Maybe it made sense the Red Storm struggled with closing games against non-ranked teams from the conference. St. John's has six wins this season over teams ranked 13th or higher in the Top 25, all except a win over Duke coming in conference games.
"We had to push all the emotions to the side," Sean Evans said. "We had to separate the two and once we did, we did all right. We really can't celebrate now because there's a lot more ahead of us."
Augustus Gilchrist had 16 points and Shaun Noriega added 14 for the Bulls (9-21, 3-14), who have lost eight of nine and will be the 15th seed in the 16-team conference, opening against Villanova on Tuesday.
"We played well in the first half. We did the things we wanted to do. We executed well. We did a good job in having ball movement, spacing and really getting shots and attacking their defense," South Florida coach Stan Heath said. "In the second half, a good team like St. John's, they're going to make runs. I thought we held off the initial part of that run well."
Seton Hall went 12 of 18 from 3-point range in the upset win in New Jersey, but the Red Storm's perimeter defense was a lot tougher against South Florida as the Bulls went 3 for 13 from long range.
South Florida shot 52.2 percent from the field in taking a 32-30 halftime lead. The Bulls were just 7 of 23 from the field in the second half, missing all four 3-point attempts.
The sellout crowd of 5,602 at on-campus Carnesecca Arena greeted the huge senior class with standing ovation after standing ovation in the pregame ceremonies. It took a while for the crowd to get rowdy as South Florida hung tough until midway through the second half.
Jarrid Famous' reverse layup gave the Bulls a 47-44 lead with 9:36 to play.
Brownlee's three-point play with 9:15 left started the 13-2 run that gave St. John's command of the game and finally had the crowd enjoying the last home game of Lavin's first season.

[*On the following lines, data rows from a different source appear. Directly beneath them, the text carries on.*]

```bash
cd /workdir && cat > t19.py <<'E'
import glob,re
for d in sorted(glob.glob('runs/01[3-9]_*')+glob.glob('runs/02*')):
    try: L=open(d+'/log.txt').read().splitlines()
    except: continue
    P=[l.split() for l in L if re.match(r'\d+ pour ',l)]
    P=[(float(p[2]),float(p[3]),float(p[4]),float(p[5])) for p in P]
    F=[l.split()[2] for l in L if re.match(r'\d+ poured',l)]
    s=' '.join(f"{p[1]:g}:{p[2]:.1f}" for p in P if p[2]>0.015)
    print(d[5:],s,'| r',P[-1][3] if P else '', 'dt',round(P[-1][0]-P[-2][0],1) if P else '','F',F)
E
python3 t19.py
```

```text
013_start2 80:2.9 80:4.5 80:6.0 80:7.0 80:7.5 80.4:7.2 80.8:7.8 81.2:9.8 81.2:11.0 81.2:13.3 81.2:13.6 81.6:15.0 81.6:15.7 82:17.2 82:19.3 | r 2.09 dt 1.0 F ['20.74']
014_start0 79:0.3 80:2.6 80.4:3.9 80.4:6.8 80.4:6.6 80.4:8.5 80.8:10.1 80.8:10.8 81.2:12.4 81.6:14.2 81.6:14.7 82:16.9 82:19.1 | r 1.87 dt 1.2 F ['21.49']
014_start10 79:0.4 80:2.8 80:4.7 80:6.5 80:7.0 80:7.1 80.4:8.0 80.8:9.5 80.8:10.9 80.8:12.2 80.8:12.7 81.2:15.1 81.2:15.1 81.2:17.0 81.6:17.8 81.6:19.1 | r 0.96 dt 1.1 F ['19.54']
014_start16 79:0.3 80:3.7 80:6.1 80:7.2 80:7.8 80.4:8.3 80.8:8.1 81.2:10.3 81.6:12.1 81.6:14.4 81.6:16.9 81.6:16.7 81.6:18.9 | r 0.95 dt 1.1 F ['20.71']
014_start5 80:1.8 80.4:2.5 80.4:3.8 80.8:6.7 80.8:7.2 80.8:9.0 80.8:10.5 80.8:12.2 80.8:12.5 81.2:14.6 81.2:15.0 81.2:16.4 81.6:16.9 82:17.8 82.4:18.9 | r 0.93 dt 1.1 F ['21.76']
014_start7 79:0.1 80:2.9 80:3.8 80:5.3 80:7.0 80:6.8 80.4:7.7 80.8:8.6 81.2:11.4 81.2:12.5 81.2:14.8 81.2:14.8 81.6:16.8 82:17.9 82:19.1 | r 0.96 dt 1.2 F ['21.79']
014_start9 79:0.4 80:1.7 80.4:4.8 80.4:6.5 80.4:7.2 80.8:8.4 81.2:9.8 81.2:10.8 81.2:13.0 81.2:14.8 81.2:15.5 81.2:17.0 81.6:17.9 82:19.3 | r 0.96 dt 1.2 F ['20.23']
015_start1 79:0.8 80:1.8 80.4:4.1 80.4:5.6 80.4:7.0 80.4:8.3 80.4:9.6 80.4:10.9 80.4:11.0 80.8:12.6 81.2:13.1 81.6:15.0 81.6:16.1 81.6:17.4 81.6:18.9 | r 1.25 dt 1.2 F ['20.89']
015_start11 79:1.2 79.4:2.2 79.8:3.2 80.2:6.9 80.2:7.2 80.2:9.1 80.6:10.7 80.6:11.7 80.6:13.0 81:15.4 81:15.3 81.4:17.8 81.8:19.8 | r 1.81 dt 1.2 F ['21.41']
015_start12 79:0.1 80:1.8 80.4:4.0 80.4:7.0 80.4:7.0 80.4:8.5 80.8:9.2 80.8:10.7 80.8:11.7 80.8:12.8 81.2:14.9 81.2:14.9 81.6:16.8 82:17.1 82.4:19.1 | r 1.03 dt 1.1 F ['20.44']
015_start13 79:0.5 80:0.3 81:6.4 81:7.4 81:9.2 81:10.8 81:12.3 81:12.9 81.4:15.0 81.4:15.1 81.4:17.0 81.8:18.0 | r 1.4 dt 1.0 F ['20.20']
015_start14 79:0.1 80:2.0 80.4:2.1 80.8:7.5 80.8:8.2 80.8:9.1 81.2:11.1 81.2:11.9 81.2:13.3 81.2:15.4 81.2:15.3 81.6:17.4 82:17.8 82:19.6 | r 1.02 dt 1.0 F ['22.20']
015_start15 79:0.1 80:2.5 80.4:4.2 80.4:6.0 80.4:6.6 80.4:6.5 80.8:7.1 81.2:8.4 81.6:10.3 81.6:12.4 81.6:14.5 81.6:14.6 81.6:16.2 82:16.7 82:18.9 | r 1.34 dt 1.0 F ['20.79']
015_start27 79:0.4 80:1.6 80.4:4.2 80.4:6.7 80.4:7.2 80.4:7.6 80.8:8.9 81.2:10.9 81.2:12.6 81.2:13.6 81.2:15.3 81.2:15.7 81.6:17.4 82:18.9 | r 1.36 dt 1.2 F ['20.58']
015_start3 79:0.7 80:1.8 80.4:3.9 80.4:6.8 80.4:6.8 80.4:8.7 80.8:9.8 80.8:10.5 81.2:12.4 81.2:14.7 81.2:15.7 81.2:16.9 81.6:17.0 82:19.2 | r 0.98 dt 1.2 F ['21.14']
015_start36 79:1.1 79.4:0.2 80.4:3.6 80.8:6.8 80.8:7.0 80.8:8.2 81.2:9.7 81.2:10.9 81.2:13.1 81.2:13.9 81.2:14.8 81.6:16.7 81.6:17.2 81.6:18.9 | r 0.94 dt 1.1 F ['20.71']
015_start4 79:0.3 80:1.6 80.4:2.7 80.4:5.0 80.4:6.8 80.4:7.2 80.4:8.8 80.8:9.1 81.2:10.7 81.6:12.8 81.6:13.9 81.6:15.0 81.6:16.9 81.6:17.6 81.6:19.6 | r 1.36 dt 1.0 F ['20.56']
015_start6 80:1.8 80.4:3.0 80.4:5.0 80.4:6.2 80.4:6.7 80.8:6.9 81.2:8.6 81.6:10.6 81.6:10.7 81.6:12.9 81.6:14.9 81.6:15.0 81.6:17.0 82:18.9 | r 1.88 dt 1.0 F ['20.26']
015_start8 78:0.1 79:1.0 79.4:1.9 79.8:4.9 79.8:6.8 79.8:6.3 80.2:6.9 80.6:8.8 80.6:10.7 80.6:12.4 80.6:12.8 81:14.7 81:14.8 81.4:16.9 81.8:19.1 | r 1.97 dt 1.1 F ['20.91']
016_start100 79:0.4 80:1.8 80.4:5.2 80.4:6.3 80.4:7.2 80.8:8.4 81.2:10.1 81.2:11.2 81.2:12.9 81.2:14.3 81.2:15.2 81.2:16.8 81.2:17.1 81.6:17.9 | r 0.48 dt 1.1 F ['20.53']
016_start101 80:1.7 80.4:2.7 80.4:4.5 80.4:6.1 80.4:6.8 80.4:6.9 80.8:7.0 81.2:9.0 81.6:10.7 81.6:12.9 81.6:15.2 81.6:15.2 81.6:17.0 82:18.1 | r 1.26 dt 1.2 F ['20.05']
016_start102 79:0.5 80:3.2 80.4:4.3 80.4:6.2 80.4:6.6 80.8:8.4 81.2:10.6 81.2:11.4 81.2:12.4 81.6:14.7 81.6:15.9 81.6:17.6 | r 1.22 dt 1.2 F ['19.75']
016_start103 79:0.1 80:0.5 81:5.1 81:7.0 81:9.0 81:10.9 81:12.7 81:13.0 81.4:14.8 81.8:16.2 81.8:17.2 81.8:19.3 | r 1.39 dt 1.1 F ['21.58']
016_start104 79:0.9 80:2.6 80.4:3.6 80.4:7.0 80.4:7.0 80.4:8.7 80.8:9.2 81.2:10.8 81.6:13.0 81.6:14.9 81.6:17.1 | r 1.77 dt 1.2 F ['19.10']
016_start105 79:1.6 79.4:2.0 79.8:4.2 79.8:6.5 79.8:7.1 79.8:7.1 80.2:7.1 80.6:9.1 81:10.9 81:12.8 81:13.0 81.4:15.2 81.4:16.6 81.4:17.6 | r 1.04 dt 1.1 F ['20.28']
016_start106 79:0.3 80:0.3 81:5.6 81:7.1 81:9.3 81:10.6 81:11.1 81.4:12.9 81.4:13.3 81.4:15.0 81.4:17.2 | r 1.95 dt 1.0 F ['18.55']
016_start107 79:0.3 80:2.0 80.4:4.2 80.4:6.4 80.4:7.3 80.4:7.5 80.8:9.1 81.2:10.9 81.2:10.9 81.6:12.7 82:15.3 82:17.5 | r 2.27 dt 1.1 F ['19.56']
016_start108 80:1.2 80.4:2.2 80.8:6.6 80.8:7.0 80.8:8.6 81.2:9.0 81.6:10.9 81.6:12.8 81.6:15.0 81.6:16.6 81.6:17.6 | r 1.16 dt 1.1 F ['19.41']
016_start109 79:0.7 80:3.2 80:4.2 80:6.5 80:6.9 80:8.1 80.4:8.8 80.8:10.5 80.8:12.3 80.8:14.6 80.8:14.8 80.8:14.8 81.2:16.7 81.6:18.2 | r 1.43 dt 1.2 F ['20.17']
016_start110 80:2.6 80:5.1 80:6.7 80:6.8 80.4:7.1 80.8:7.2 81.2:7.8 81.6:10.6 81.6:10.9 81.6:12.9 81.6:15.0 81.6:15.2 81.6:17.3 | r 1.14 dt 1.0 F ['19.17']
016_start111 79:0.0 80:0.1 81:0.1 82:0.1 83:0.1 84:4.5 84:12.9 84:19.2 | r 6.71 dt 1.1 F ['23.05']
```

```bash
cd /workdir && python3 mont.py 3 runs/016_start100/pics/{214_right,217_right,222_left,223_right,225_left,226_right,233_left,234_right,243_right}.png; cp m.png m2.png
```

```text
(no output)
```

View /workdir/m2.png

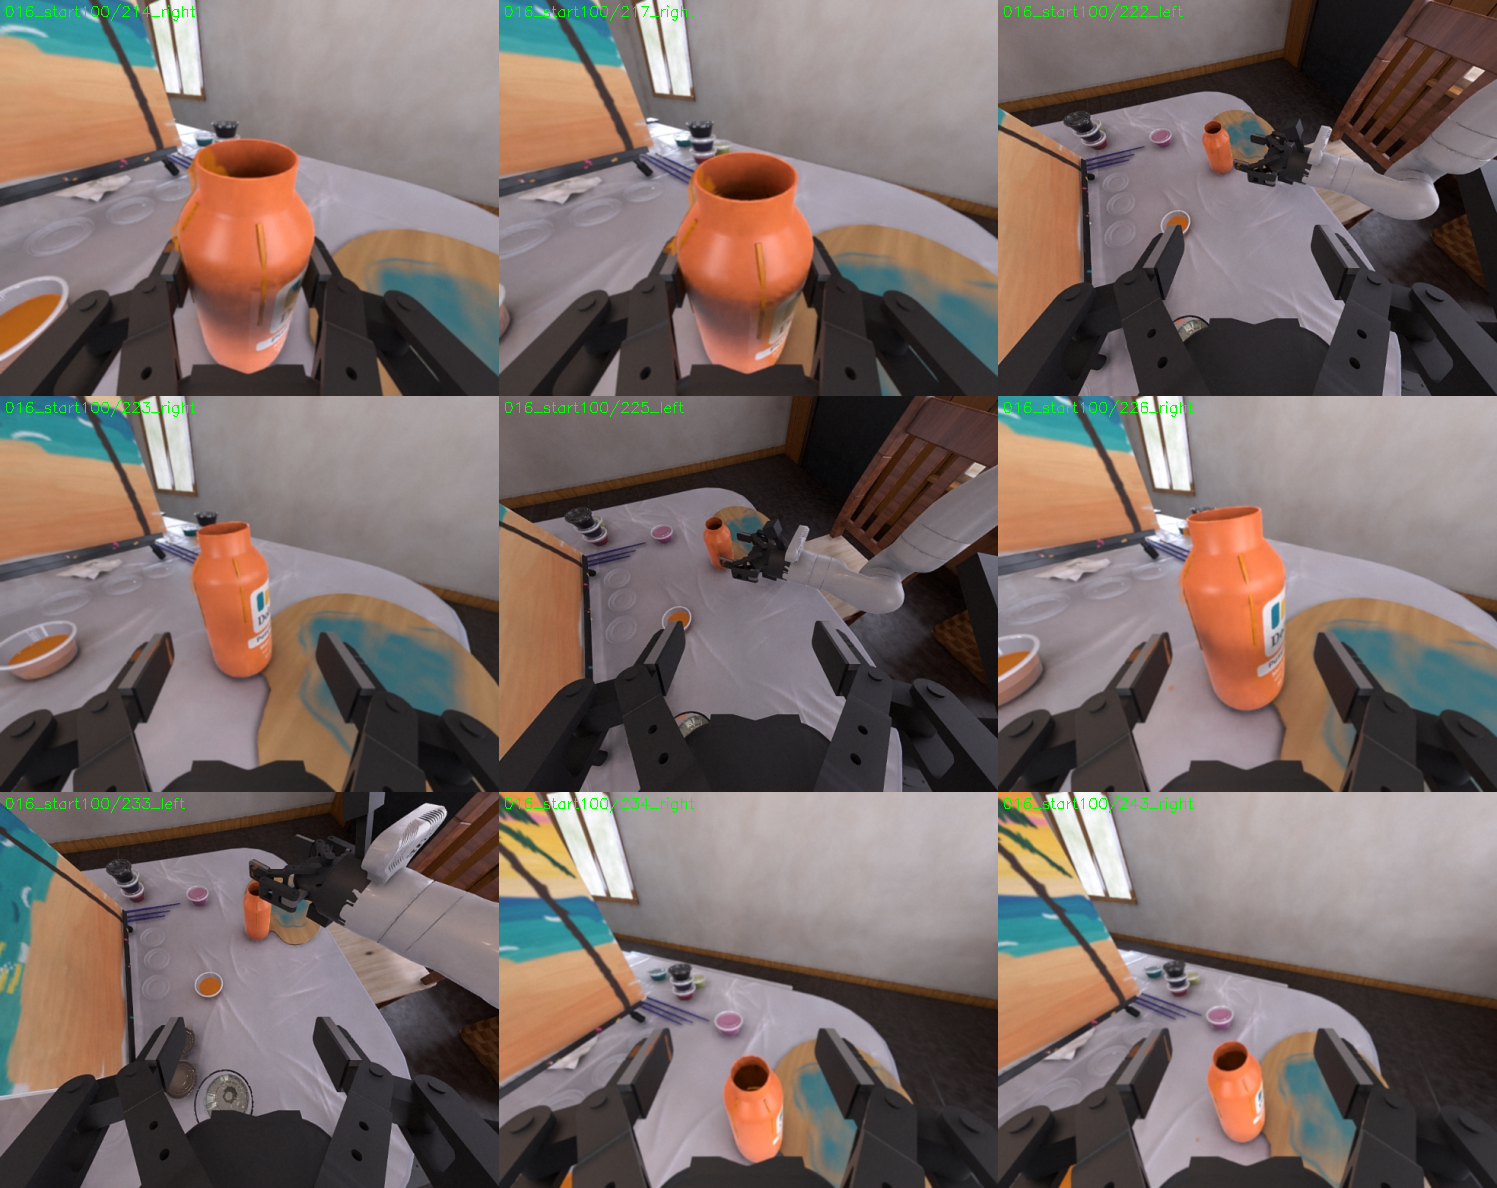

Horne and Hardy both hits 3s before Hugh Robertson broke the Red Storm's run with a layup. Hardy scored on a drive and missed the free throw that could have made it a three-point play, but Horne crashed the backboard and tipped in the miss to make it 57-49 with 6:41 to go.
Kevin Clark, the senior who saw the least playing time of any of his classmates this season, made things exciting in the final seconds as he missed four shots, the last three after his teammates managed to rebound the miss and get it back to him. He missed one last shot at the buzzer.
"Man, he does shoot a lot," Evans said, trying to keep a straight face. "Really, he's a good shooter."
St. John's is 6-1 against South Florida, including 5-0 since the Bulls joined the Big East in 2005-06.